A Galaxy With Almost No Stellar Debris
Webb measured more than motion. The NIRSpec IFU also mapped the chemical makeup of the gas in QSO1. That composition turned out to be almost as important as the mass measurement.
The gas is dominated by hydrogen and helium. It contains very little of the heavier elements that astronomers call metals. In astronomy, metals include elements such as oxygen, carbon and iron. These elements are forged inside stars and scattered into space when stars shed material or explode.
QSO1’s metallicity is less than 0.5% of the Sun. That makes it one of the most pristine galactic environments ever measured. Such a low metal content suggests that the object had seen very little star formation before Webb observed it.
This chemistry strengthens the case that the black hole did much of the early growing before a substantial galaxy of stars surrounded it. A star-rich galaxy would have left more chemical fingerprints. QSO1 instead looks like a compact gas system wrapped around a massive central black hole.
The result paints a vivid picture. A huge black hole sits in a small early object made mostly of primordial gas. The surrounding galaxy appears underbuilt compared with the black hole at its heart.
Why This Changes Black Hole Origins
Supermassive black holes are common in the centers of large galaxies today. The Milky Way has one called Sagittarius A*. Many galaxies contain even larger central black holes, with masses reaching millions or billions of Suns.
The puzzle comes from timing. Webb and other observatories have found massive black holes in the early universe. If they began as the remnants of ordinary massive stars, they would need to feed and merge extremely quickly to reach such sizes in a few hundred million years.
QSO1 points toward a different early path. The black hole seems to have been born large, either as a primordial black hole associated with conditions near the beginning of the universe or as a direct collapse black hole formed from a giant cloud of gas.
Both ideas have been discussed for years. Primordial black holes would come from dense regions in the very early universe. Direct collapse black holes would form later, when an enormous gas cloud collapses into a black hole seed far larger than a stellar remnant.
The Webb data do not settle which path produced QSO1. They do show that the black hole’s mass is difficult to explain through slow growth from small seeds. That is why the discovery carries so much weight for theories of cosmic structure.
The Search for More Early Black Hole Seeds
The team suspects that objects like QSO1 were present in meaningful numbers during the early universe.

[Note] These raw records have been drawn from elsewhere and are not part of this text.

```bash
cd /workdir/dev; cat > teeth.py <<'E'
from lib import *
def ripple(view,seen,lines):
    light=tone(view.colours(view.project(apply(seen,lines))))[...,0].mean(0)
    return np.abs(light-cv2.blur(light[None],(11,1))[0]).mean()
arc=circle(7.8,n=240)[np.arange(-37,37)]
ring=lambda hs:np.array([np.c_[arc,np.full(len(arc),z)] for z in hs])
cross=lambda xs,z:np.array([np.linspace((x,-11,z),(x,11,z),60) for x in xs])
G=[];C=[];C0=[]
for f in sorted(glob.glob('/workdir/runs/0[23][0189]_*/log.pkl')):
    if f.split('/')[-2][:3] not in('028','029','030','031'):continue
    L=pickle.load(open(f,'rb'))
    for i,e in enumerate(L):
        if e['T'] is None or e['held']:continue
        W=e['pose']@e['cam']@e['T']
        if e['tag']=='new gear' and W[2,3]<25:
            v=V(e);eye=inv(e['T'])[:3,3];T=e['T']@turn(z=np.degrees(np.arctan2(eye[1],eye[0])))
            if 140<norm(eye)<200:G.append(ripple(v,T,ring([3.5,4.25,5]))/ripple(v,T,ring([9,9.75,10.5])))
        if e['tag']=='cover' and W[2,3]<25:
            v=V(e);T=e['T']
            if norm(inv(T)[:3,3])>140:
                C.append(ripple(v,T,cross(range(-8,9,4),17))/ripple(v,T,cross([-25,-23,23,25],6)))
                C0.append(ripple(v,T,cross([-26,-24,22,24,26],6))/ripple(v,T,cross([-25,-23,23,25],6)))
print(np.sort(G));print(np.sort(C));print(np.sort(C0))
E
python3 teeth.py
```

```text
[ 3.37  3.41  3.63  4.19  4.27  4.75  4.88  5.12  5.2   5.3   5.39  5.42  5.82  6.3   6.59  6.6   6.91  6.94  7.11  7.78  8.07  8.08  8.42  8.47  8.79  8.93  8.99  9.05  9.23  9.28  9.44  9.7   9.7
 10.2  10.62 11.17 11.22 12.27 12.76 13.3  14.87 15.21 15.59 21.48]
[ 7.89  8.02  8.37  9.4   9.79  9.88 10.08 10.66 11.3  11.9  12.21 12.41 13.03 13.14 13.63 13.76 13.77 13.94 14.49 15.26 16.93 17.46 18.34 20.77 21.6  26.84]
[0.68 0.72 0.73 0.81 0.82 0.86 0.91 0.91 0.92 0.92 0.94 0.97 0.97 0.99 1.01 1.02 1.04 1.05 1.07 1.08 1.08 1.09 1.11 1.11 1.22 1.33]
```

Little Red Dots may represent a broader phase in which massive black holes were gathering gas before their host galaxies fully developed.
Researchers are now analyzing similar objects to see whether QSO1 is part of a wider pattern. If more Little Red Dots show the same mix of huge central masses, pristine gas and compact sizes, astronomers will have stronger evidence that black holes sometimes lead galaxy growth.
Webb is especially well suited for this work. Its infrared vision can reach light stretched by cosmic expansion. Its spectroscopy can reveal both motion and chemistry in objects that formed when the universe was only a small fraction of its present age.
The next step is comparison. Astronomers need to measure more early black holes in the same careful way. Direct gas-motion measurements can show whether the extreme mass ratio in QSO1 is rare or part of a larger population.
For now, Abell2744-QSO1 stands as one of Webb’s clearest glimpses of a black hole seed in the making. It may be showing astronomers an early chapter in which a black hole formed first, then began building a galaxy around itself.